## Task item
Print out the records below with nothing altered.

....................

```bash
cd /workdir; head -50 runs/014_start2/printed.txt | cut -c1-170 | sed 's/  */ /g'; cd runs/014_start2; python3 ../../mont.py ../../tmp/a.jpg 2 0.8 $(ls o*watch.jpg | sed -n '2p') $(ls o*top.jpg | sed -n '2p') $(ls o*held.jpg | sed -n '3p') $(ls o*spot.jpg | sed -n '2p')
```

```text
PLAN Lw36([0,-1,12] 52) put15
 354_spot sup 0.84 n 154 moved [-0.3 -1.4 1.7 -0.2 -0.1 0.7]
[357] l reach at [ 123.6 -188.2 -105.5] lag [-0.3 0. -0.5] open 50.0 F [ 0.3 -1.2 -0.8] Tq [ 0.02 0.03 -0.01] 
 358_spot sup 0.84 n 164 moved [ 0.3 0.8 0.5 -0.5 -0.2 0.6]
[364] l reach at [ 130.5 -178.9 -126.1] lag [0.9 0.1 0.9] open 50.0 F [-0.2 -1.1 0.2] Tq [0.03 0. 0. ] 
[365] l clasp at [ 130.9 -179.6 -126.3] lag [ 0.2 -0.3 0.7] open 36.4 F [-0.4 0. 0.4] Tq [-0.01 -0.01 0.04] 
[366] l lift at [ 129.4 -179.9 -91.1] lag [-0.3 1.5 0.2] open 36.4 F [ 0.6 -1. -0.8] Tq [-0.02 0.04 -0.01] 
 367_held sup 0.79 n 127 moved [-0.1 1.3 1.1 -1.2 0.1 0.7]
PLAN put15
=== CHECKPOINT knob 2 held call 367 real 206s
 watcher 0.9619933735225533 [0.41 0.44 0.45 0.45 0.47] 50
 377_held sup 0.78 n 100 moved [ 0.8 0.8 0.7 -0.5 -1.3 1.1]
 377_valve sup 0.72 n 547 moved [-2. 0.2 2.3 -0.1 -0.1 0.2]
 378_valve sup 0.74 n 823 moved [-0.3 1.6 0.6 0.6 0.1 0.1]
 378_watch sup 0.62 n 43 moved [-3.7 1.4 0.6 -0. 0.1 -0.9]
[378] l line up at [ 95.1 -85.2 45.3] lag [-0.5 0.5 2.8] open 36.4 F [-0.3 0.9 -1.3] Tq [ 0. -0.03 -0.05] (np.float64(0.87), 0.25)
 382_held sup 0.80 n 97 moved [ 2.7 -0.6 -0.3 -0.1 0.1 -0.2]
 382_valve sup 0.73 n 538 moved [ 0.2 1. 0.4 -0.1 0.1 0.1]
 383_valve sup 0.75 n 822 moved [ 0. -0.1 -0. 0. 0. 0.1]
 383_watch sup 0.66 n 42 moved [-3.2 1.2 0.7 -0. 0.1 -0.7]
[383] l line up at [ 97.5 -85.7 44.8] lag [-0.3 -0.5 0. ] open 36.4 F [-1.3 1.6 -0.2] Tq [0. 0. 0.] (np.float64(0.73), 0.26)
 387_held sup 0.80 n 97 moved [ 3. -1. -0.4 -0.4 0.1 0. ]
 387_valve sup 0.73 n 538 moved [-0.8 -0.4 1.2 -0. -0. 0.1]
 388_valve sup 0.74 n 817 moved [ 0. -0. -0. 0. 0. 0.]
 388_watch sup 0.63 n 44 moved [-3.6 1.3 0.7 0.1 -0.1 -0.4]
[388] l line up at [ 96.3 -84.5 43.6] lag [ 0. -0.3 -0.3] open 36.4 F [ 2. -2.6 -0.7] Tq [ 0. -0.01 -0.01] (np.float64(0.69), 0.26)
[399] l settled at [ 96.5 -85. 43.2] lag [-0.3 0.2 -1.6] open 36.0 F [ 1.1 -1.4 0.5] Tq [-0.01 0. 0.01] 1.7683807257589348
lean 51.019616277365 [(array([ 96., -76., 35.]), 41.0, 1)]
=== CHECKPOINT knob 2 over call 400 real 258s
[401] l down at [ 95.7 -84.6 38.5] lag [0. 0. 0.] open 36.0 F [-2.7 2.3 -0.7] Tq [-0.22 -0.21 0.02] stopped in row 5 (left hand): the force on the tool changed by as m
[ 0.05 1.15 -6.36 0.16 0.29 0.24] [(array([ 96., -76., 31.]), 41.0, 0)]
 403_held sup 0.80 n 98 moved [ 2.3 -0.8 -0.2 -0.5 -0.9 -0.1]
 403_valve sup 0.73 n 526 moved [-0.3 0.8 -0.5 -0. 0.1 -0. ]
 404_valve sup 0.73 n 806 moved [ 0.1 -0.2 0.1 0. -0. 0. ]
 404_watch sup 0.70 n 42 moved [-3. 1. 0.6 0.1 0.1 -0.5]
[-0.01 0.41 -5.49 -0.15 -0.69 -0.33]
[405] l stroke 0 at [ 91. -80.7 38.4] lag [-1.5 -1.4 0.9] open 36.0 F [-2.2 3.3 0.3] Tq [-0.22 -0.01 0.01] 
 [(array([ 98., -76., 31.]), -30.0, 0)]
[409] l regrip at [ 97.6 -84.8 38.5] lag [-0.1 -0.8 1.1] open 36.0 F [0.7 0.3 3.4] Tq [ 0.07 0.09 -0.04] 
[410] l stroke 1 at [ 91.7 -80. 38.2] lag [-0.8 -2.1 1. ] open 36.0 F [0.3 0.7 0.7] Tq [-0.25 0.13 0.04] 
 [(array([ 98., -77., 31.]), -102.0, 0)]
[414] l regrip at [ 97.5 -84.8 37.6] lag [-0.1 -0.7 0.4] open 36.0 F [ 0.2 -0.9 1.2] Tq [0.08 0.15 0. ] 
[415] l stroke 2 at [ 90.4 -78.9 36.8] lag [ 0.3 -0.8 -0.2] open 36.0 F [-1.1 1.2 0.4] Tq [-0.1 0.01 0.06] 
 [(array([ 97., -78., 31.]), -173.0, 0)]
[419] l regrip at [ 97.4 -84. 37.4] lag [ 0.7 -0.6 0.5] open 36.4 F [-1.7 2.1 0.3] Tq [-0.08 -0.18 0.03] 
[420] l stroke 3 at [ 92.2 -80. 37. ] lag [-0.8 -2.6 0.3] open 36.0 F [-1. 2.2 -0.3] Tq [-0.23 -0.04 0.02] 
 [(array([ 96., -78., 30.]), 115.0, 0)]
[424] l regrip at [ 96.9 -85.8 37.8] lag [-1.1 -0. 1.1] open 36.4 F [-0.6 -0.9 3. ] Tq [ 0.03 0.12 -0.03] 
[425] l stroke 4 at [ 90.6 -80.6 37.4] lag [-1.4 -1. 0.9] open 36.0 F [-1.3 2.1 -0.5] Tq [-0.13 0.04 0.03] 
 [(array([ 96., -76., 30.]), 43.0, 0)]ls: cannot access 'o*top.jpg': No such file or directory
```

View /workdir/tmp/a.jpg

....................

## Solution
```bash
cd /workdir; head -50 runs/014_start2/printed.txt | cut -c1-170 | sed 's/  */ /g'; cd runs/014_start2; python3 ../../mont.py ../../tmp/a.jpg 2 0.8 $(ls o*watch.jpg | sed -n '2p') $(ls o*top.jpg | sed -n '2p') $(ls o*held.jpg | sed -n '3p') $(ls o*spot.jpg | sed -n '2p')
```

```text
PLAN Lw36([0,-1,12] 52) put15
 354_spot sup 0.84 n 154 moved [-0.3 -1.4 1.7 -0.2 -0.1 0.7]
[357] l reach at [ 123.6 -188.2 -105.5] lag [-0.3 0. -0.5] open 50.0 F [ 0.3 -1.2 -0.8] Tq [ 0.02 0.03 -0.01] 
 358_spot sup 0.84 n 164 moved [ 0.3 0.8 0.5 -0.5 -0.2 0.6]
[364] l reach at [ 130.5 -178.9 -126.1] lag [0.9 0.1 0.9] open 50.0 F [-0.2 -1.1 0.2] Tq [0.03 0. 0. ] 
[365] l clasp at [ 130.9 -179.6 -126.3] lag [ 0.2 -0.3 0.7] open 36.4 F [-0.4 0. 0.4] Tq [-0.01 -0.01 0.04] 
[366] l lift at [ 129.4 -179.9 -91.1] lag [-0.3 1.5 0.2] open 36.4 F [ 0.6 -1. -0.8] Tq [-0.02 0.04 -0.01] 
 367_held sup 0.79 n 127 moved [-0.1 1.3 1.1 -1.2 0.1 0.7]
PLAN put15
=== CHECKPOINT knob 2 held call 367 real 206s
 watcher 0.9619933735225533 [0.41 0.44 0.45 0.45 0.47] 50
 377_held sup 0.78 n 100 moved [ 0.8 0.8 0.7 -0.5 -1.3 1.1]
 377_valve sup 0.72 n 547 moved [-2. 0.2 2.3 -0.1 -0.1 0.2]
 378_valve sup 0.74 n 823 moved [-0.3 1.6 0.6 0.6 0.1 0.1]
 378_watch sup 0.62 n 43 moved [-3.7 1.4 0.6 -0. 0.1 -0.9]
[378] l line up at [ 95.1 -85.2 45.3] lag [-0.5 0.5 2.8] open 36.4 F [-0.3 0.9 -1.3] Tq [ 0. -0.03 -0.05] (np.float64(0.87), 0.25)
 382_held sup 0.80 n 97 moved [ 2.7 -0.6 -0.3 -0.1 0.1 -0.2]
 382_valve sup 0.73 n 538 moved [ 0.2 1. 0.4 -0.1 0.1 0.1]
 383_valve sup 0.75 n 822 moved [ 0. -0.1 -0. 0. 0. 0.1]
 383_watch sup 0.66 n 42 moved [-3.2 1.2 0.7 -0. 0.1 -0.7]
[383] l line up at [ 97.5 -85.7 44.8] lag [-0.3 -0.5 0. ] open 36.4 F [-1.3 1.6 -0.2] Tq [0. 0. 0.] (np.float64(0.73), 0.26)
 387_held sup 0.80 n 97 moved [ 3. -1. -0.4 -0.4 0.1 0. ]
 387_valve sup 0.73 n 538 moved [-0.8 -0.4 1.2 -0. -0. 0.1]
 388_valve sup 0.74 n 817 moved [ 0. -0. -0. 0. 0. 0.]
 388_watch sup 0.63 n 44 moved [-3.6 1.3 0.7 0.1 -0.1 -0.4]
[388] l line up at [ 96.3 -84.5 43.6] lag [ 0. -0.3 -0.3] open 36.4 F [ 2. -2.6 -0.7] Tq [ 0. -0.01 -0.01] (np.float64(0.69), 0.26)
[399] l settled at [ 96.5 -85. 43.2] lag [-0.3 0.2 -1.6] open 36.0 F [ 1.1 -1.4 0.5] Tq [-0.01 0. 0.01] 1.7683807257589348
lean 51.019616277365 [(array([ 96., -76., 35.]), 41.0, 1)]
=== CHECKPOINT knob 2 over call 400 real 258s
[401] l down at [ 95.7 -84.6 38.5] lag [0. 0. 0.] open 36.0 F [-2.7 2.3 -0.7] Tq [-0.22 -0.21 0.02] stopped in row 5 (left hand): the force on the tool changed by as m
[ 0.05 1.15 -6.36 0.16 0.29 0.24] [(array([ 96., -76., 31.]), 41.0, 0)]
 403_held sup 0.80 n 98 moved [ 2.3 -0.8 -0.2 -0.5 -0.9 -0.1]
 403_valve sup 0.73 n 526 moved [-0.3 0.8 -0.5 -0. 0.1 -0. ]
 404_valve sup 0.73 n 806 moved [ 0.1 -0.2 0.1 0. -0. 0. ]
 404_watch sup 0.70 n 42 moved [-3. 1. 0.6 0.1 0.1 -0.5]
[-0.01 0.41 -5.49 -0.15 -0.69 -0.33]
[405] l stroke 0 at [ 91. -80.7 38.4] lag [-1.5 -1.4 0.9] open 36.0 F [-2.2 3.3 0.3] Tq [-0.22 -0.01 0.01] 
 [(array([ 98., -76., 31.]), -30.0, 0)]
[409] l regrip at [ 97.6 -84.8 38.5] lag [-0.1 -0.8 1.1] open 36.0 F [0.7 0.3 3.4] Tq [ 0.07 0.09 -0.04] 
[410] l stroke 1 at [ 91.7 -80. 38.2] lag [-0.8 -2.1 1. ] open 36.0 F [0.3 0.7 0.7] Tq [-0.25 0.13 0.04] 
 [(array([ 98., -77., 31.]), -102.0, 0)]
[414] l regrip at [ 97.5 -84.8 37.6] lag [-0.1 -0.7 0.4] open 36.0 F [ 0.2 -0.9 1.2] Tq [0.08 0.15 0. ] 
[415] l stroke 2 at [ 90.4 -78.9 36.8] lag [ 0.3 -0.8 -0.2] open 36.0 F [-1.1 1.2 0.4] Tq [-0.1 0.01 0.06] 
 [(array([ 97., -78., 31.]), -173.0, 0)]
[419] l regrip at [ 97.4 -84. 37.4] lag [ 0.7 -0.6 0.5] open 36.4 F [-1.7 2.1 0.3] Tq [-0.08 -0.18 0.03] 
[420] l stroke 3 at [ 92.2 -80. 37. ] lag [-0.8 -2.6 0.3] open 36.0 F [-1. 2.2 -0.3] Tq [-0.23 -0.04 0.02] 
 [(array([ 96., -78., 30.]), 115.0, 0)]
[424] l regrip at [ 96.9 -85.8 37.8] lag [-1.1 -0. 1.1] open 36.4 F [-0.6 -0.9 3. ] Tq [ 0.03 0.12 -0.03] 
[425] l stroke 4 at [ 90.6 -80.6 37.4] lag [-1.4 -1. 0.9] open 36.0 F [-1.3 2.1 -0.5] Tq [-0.13 0.04 0.03] 
 [(array([ 96., -76., 30.]), 43.0, 0)]ls: cannot access 'o*top.jpg': No such file or directory
```

View /workdir/tmp/a.jpg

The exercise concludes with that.